Loud counts of “1, 2, 3,” direct a group of students learning steps to a new routine in room W102. Minutes later, they partner up and get into a big circle and start practicing the new routine with salsa music in the background.

Anthony Galindo/ Courier Chris Abril, Computer Science (left) and Celeste Benitez dancing for her birthday inside W-102 on Tuesday october 20, 2015
Anthony Galindo/ Courier
Chris Abril, Computer Science (left) and Celeste Benitez dancing for her birthday inside W-102 on Tuesday october 20, 2015

PCC’s Candela Salsa Club teaches salsa to students of all levels. What started as a small club has grown significantly over the years.

The club’s main purpose is to dance salsa, but instructors also teach other styles of dance such as bachata.

“Our primary concern was salsa but then with the growing number of people that we have and the different interests, we started branching out,” said Jonathan Hernandez, the treasurer of the club.

They also do another type of dance called “Rueda,” which is salsa inspired. It is a form of social dancing and a shout and command dance. Whatever the leader shouts at some point in the dance, the people in the circle will follow while doing a special hand signal at the same time.

What makes the salsa club more intriguing is the fact that the club brings in professional instructors from all over Southern California to teach a class.

The “house instructor” is Arlene Santos, who teaches salsa and is the main instructor for the club. Crystal Duran and Demetrio Rosario are both bachata instructors.
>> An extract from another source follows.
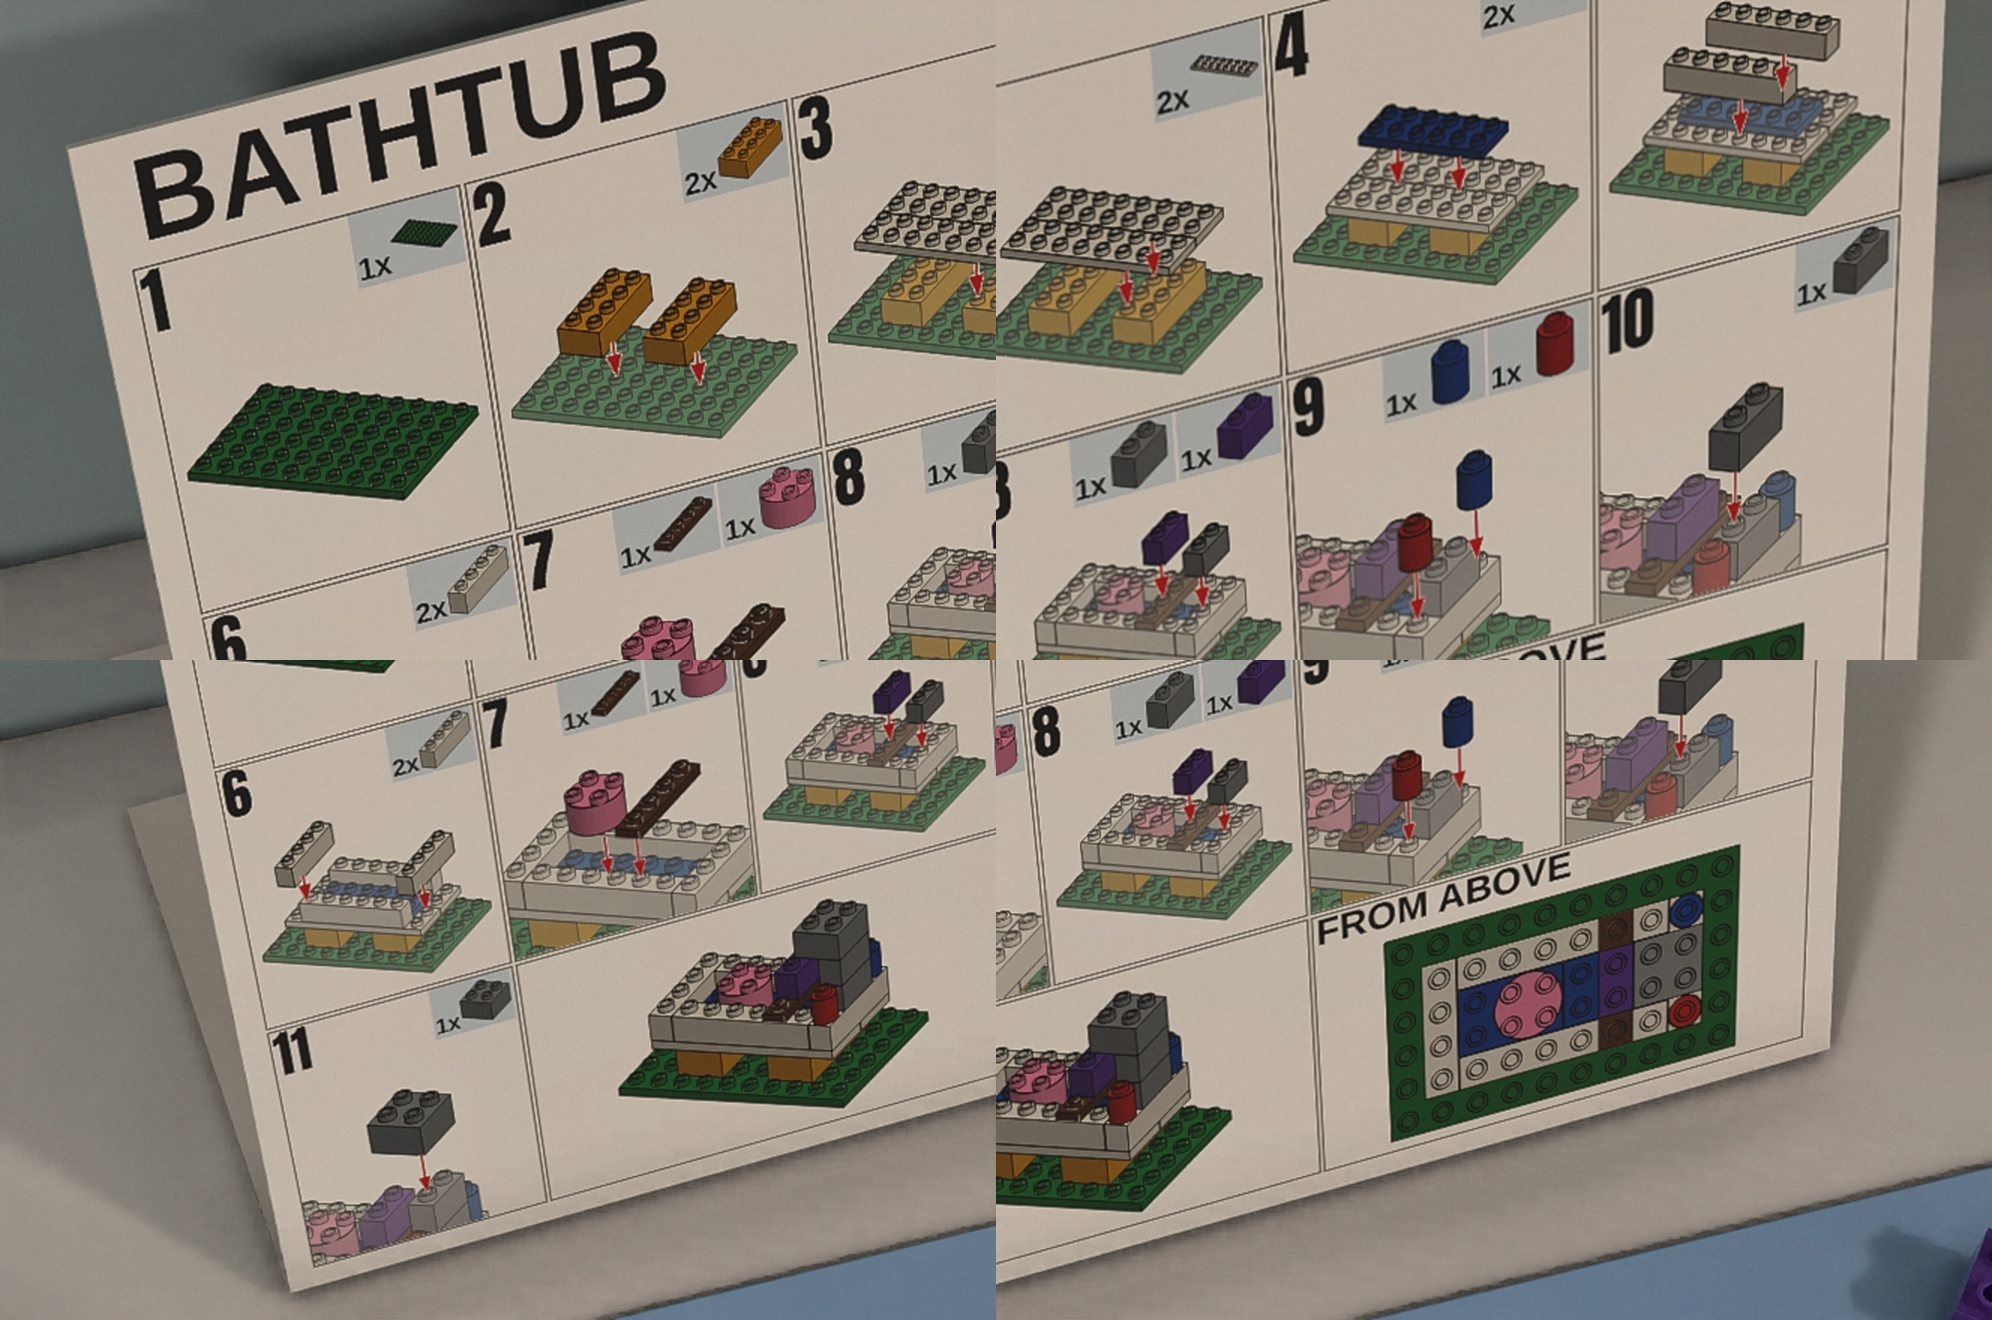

Because the club brings in professional instructors to teach each class, the club charges a fee after the first four weeks of the semester. Because the club does not get their ICC money automatically, they charge a fee to pay the instructors. For the first four weeks, everyone is welcome to go and dance for free and after that, anyone is still welcome to join the club for $10.

“Whatever we have in our petty cash is how we pay our instructors. And that petty cash comes from member fees,” Hernandez said. “Once we get the ICC funding, then that’s when we start paying them that way.”

As the room is filled up with students learning a new routine, people are surrounded in a circle and are partnered up ready to rehearse the steps together. After practicing with each other with a song in the background for a few minutes, each couple gives each other high fives and switches partners. They go in a rotation so eventually everyone gets to dance with one another. Because of this, it’s a great way to meet new people and have fun dancing at the same time.

“It’s a really good way to make friends,” said Jasmine Trinidad, the club’s vice president.

The salsa club attracts all types of students, some with experience in dancing in salsa and others that have no experience at all.

“I saw them salsa dancing out there in the quad and I was like ‘Hey is that salsa?,’” said student Kendall Howard. “And they were like ‘yeah,’ and I decided to join and from then on they have taught me and I’m like ‘wow! This is really fun,’ and I just got really into it and now I really like it.”

About two years ago the club started “Noche de Fuego,” an event that started off as a social in the spring and then was converted to a social in the spring and the winter called “Noche de Fuego: Frio Edition.” This year it is scheduled for the first week of December.

The club meets on Tuesdays and Thursdays at W102 from 12 p.m. to 2 p.m.